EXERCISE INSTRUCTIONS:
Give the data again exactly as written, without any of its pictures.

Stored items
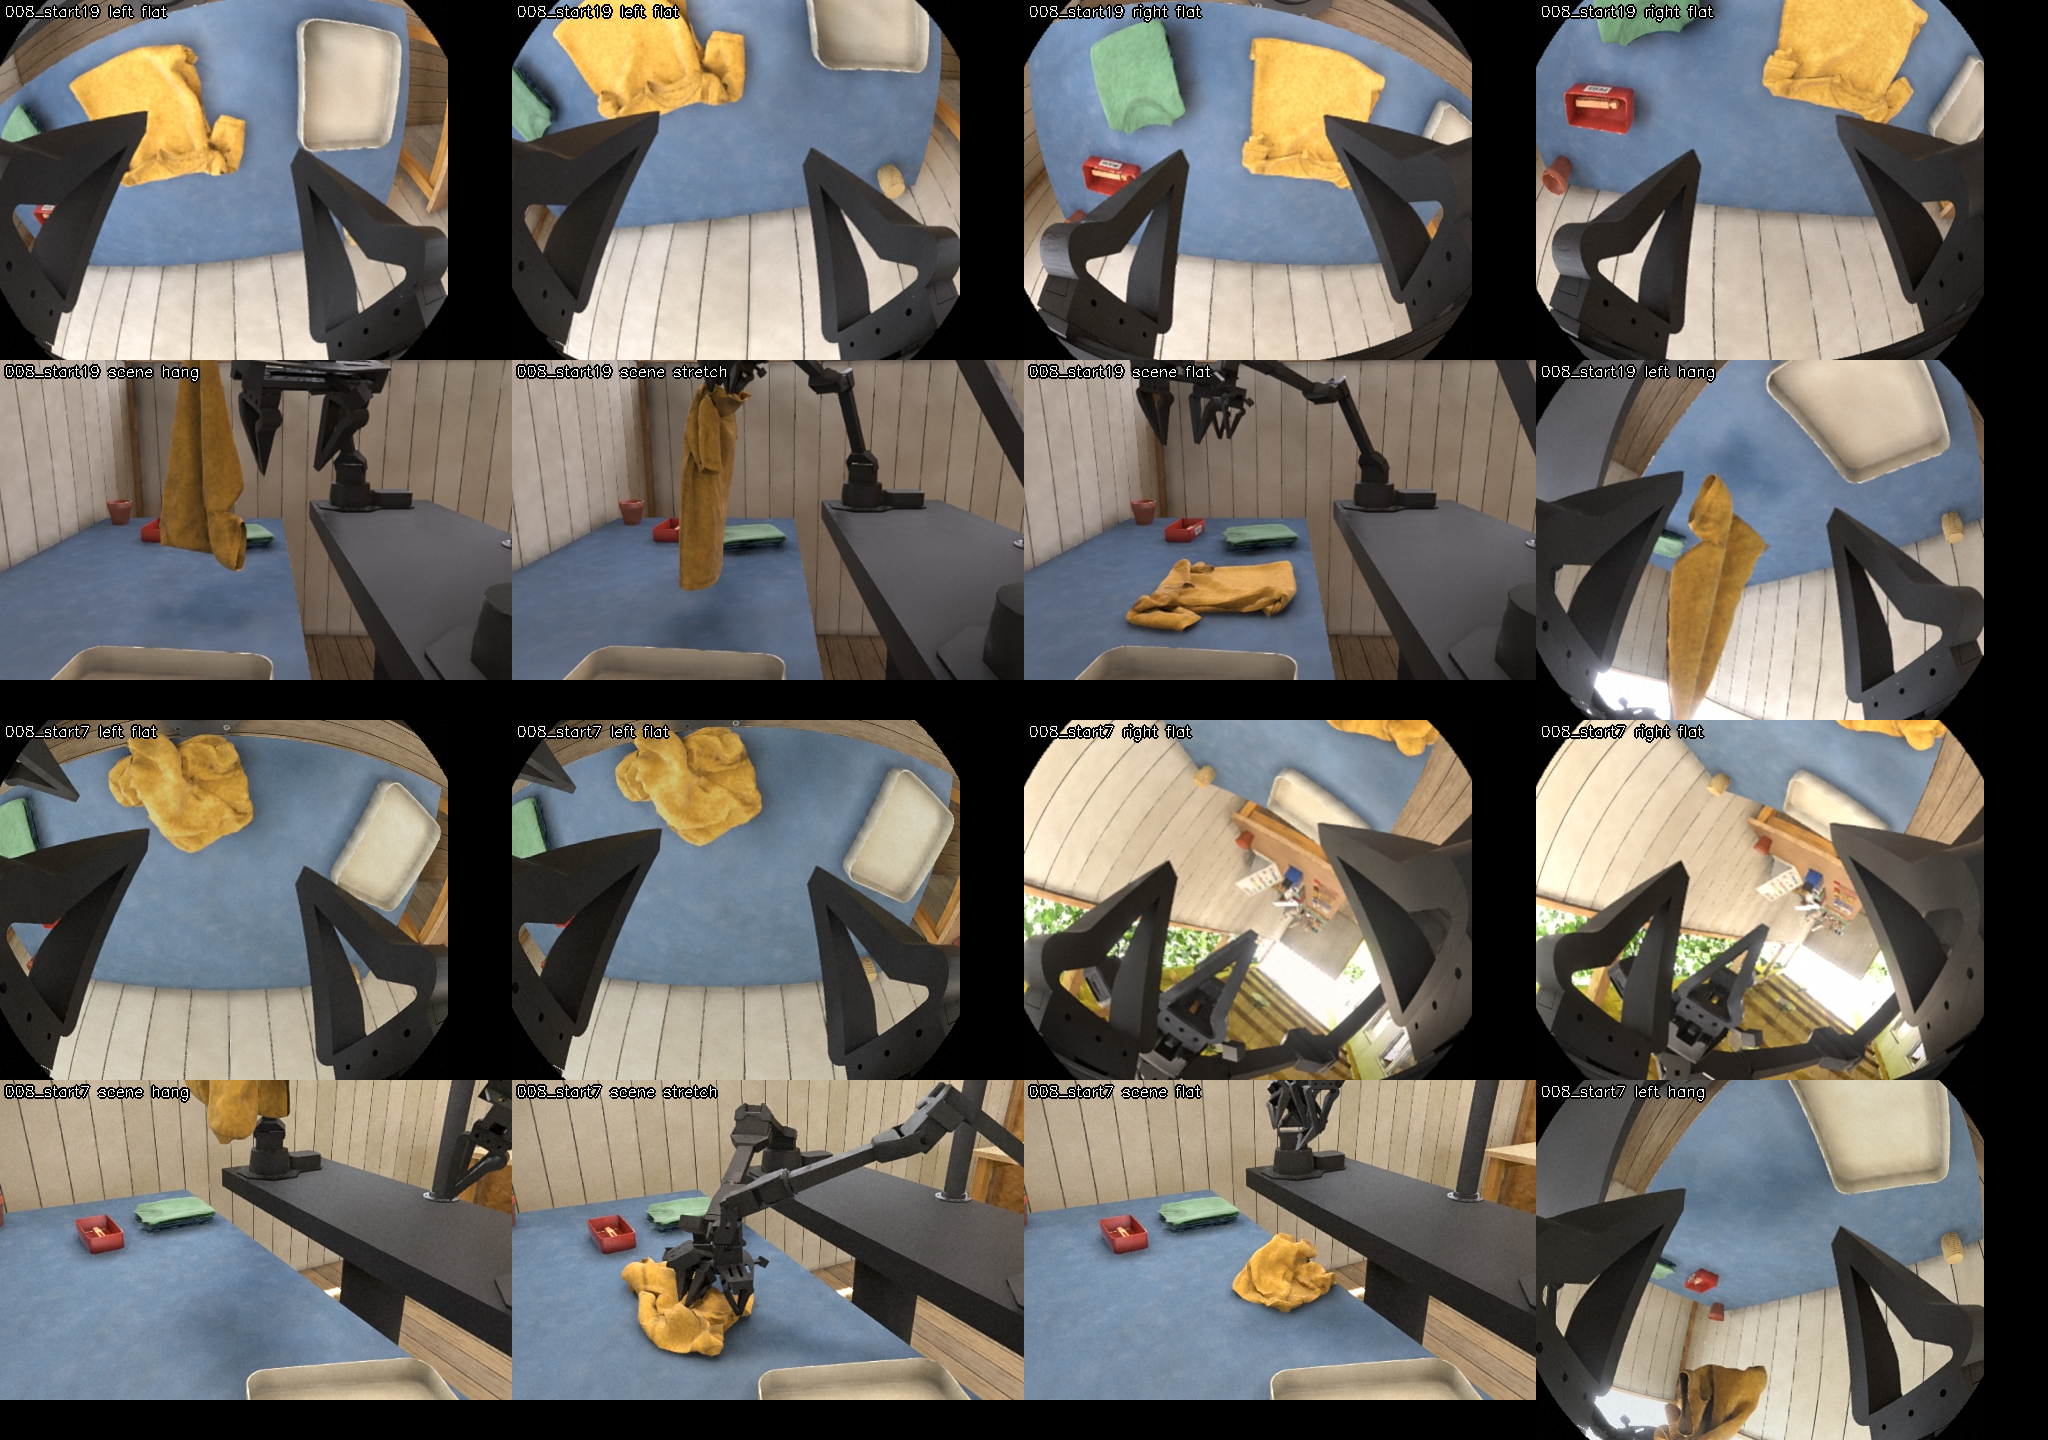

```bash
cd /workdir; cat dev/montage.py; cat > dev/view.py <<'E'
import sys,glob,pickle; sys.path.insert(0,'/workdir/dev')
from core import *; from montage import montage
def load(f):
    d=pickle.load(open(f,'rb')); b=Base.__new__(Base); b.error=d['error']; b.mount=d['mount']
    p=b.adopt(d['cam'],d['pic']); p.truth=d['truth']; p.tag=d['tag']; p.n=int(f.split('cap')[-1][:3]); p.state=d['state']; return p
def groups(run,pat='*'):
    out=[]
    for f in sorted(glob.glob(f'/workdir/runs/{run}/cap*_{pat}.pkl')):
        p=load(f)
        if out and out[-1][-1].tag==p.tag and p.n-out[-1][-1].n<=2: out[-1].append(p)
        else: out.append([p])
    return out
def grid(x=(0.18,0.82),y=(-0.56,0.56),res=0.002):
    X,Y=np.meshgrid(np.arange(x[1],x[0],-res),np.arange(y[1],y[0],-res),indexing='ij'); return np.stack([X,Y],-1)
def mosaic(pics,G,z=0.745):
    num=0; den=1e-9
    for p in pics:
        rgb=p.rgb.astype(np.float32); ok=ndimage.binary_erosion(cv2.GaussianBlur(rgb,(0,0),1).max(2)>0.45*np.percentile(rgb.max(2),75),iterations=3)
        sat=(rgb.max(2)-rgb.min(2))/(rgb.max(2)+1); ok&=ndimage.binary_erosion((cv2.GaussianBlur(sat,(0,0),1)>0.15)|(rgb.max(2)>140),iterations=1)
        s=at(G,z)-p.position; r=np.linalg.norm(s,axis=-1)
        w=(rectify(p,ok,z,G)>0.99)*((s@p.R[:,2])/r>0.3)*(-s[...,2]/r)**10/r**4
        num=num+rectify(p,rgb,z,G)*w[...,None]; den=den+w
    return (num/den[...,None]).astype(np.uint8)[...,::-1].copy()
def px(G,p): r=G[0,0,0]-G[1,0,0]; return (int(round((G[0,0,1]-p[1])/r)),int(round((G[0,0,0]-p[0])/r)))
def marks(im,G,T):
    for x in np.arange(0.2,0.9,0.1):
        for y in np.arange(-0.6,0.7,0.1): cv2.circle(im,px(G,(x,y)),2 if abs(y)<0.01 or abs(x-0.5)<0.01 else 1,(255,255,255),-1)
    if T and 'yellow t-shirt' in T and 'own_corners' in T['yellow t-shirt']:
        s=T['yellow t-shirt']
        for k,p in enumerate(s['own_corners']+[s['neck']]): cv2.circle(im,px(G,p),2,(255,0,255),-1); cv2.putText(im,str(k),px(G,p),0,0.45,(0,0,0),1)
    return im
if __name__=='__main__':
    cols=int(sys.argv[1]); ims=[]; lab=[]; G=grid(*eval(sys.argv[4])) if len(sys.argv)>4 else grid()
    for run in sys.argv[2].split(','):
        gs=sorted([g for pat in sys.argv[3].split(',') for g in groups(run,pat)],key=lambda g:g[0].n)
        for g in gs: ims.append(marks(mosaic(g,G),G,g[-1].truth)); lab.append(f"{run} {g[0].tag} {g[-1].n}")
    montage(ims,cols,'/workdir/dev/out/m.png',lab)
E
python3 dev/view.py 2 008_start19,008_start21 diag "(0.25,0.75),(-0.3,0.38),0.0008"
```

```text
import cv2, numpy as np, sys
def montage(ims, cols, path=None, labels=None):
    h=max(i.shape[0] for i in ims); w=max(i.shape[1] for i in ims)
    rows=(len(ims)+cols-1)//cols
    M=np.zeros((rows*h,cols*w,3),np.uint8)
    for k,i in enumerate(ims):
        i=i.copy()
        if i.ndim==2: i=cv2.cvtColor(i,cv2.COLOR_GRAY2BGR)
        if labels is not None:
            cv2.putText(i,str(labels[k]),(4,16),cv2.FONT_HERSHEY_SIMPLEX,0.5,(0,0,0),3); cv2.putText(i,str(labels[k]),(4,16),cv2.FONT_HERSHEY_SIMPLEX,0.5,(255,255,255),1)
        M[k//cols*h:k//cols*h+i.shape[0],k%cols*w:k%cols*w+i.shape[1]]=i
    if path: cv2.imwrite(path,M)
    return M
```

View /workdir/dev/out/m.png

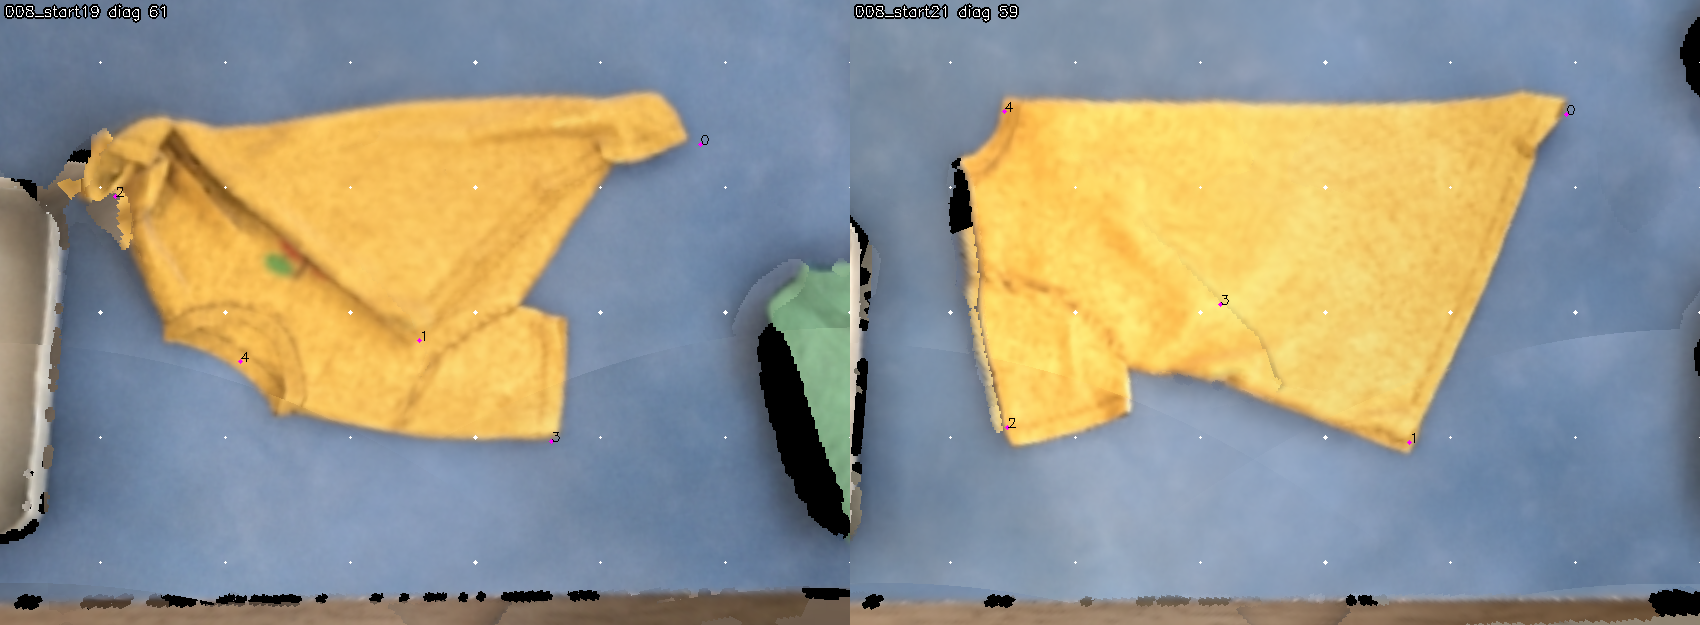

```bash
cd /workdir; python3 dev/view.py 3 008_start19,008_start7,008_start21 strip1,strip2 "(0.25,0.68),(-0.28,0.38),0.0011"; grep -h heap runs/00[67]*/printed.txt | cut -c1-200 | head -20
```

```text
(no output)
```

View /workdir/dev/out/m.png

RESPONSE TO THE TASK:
```bash
cd /workdir; cat dev/montage.py; cat > dev/view.py <<'E'
import sys,glob,pickle; sys.path.insert(0,'/workdir/dev')
from core import *; from montage import montage
def load(f):
    d=pickle.load(open(f,'rb')); b=Base.__new__(Base); b.error=d['error']; b.mount=d['mount']
    p=b.adopt(d['cam'],d['pic']); p.truth=d['truth']; p.tag=d['tag']; p.n=int(f.split('cap')[-1][:3]); p.state=d['state']; return p
def groups(run,pat='*'):
    out=[]
    for f in sorted(glob.glob(f'/workdir/runs/{run}/cap*_{pat}.pkl')):
        p=load(f)
        if out and out[-1][-1].tag==p.tag and p.n-out[-1][-1].n<=2: out[-1].append(p)
        else: out.append([p])
    return out
def grid(x=(0.18,0.82),y=(-0.56,0.56),res=0.002):
    X,Y=np.meshgrid(np.arange(x[1],x[0],-res),np.arange(y[1],y[0],-res),indexing='ij'); return np.stack([X,Y],-1)
def mosaic(pics,G,z=0.745):
    num=0; den=1e-9
    for p in pics:
        rgb=p.rgb.astype(np.float32); ok=ndimage.binary_erosion(cv2.GaussianBlur(rgb,(0,0),1).max(2)>0.45*np.percentile(rgb.max(2),75),iterations=3)
        sat=(rgb.max(2)-rgb.min(2))/(rgb.max(2)+1); ok&=ndimage.binary_erosion((cv2.GaussianBlur(sat,(0,0),1)>0.15)|(rgb.max(2)>140),iterations=1)
        s=at(G,z)-p.position; r=np.linalg.norm(s,axis=-1)
        w=(rectify(p,ok,z,G)>0.99)*((s@p.R[:,2])/r>0.3)*(-s[...,2]/r)**10/r**4
        num=num+rectify(p,rgb,z,G)*w[...,None]; den=den+w
    return (num/den[...,None]).astype(np.uint8)[...,::-1].copy()
def px(G,p): r=G[0,0,0]-G[1,0,0]; return (int(round((G[0,0,1]-p[1])/r)),int(round((G[0,0,0]-p[0])/r)))
def marks(im,G,T):
    for x in np.arange(0.2,0.9,0.1):
        for y in np.arange(-0.6,0.7,0.1): cv2.circle(im,px(G,(x,y)),2 if abs(y)<0.01 or abs(x-0.5)<0.01 else 1,(255,255,255),-1)
    if T and 'yellow t-shirt' in T and 'own_corners' in T['yellow t-shirt']:
        s=T['yellow t-shirt']
        for k,p in enumerate(s['own_corners']+[s['neck']]): cv2.circle(im,px(G,p),2,(255,0,255),-1); cv2.putText(im,str(k),px(G,p),0,0.45,(0,0,0),1)
    return im
if __name__=='__main__':
    cols=int(sys.argv[1]); ims=[]; lab=[]; G=grid(*eval(sys.argv[4])) if len(sys.argv)>4 else grid()
    for run in sys.argv[2].split(','):
        gs=sorted([g for pat in sys.argv[3].split(',') for g in groups(run,pat)],key=lambda g:g[0].n)
        for g in gs: ims.append(marks(mosaic(g,G),G,g[-1].truth)); lab.append(f"{run} {g[0].tag} {g[-1].n}")
    montage(ims,cols,'/workdir/dev/out/m.png',lab)
E
python3 dev/view.py 2 008_start19,008_start21 diag "(0.25,0.75),(-0.3,0.38),0.0008"
```

```text
import cv2, numpy as np, sys
def montage(ims, cols, path=None, labels=None):
    h=max(i.shape[0] for i in ims); w=max(i.shape[1] for i in ims)
    rows=(len(ims)+cols-1)//cols
    M=np.zeros((rows*h,cols*w,3),np.uint8)
    for k,i in enumerate(ims):
        i=i.copy()
        if i.ndim==2: i=cv2.cvtColor(i,cv2.COLOR_GRAY2BGR)
        if labels is not None:
            cv2.putText(i,str(labels[k]),(4,16),cv2.FONT_HERSHEY_SIMPLEX,0.5,(0,0,0),3); cv2.putText(i,str(labels[k]),(4,16),cv2.FONT_HERSHEY_SIMPLEX,0.5,(255,255,255),1)
        M[k//cols*h:k//cols*h+i.shape[0],k%cols*w:k%cols*w+i.shape[1]]=i
    if path: cv2.imwrite(path,M)
    return M
```

View /workdir/dev/out/m.png


```bash
cd /workdir; python3 dev/view.py 3 008_start19,008_start7,008_start21 strip1,strip2 "(0.25,0.68),(-0.28,0.38),0.0011"; grep -h heap runs/00[67]*/printed.txt | cut -c1-200 | head -20
```

```text
(no output)
```

View /workdir/dev/out/m.png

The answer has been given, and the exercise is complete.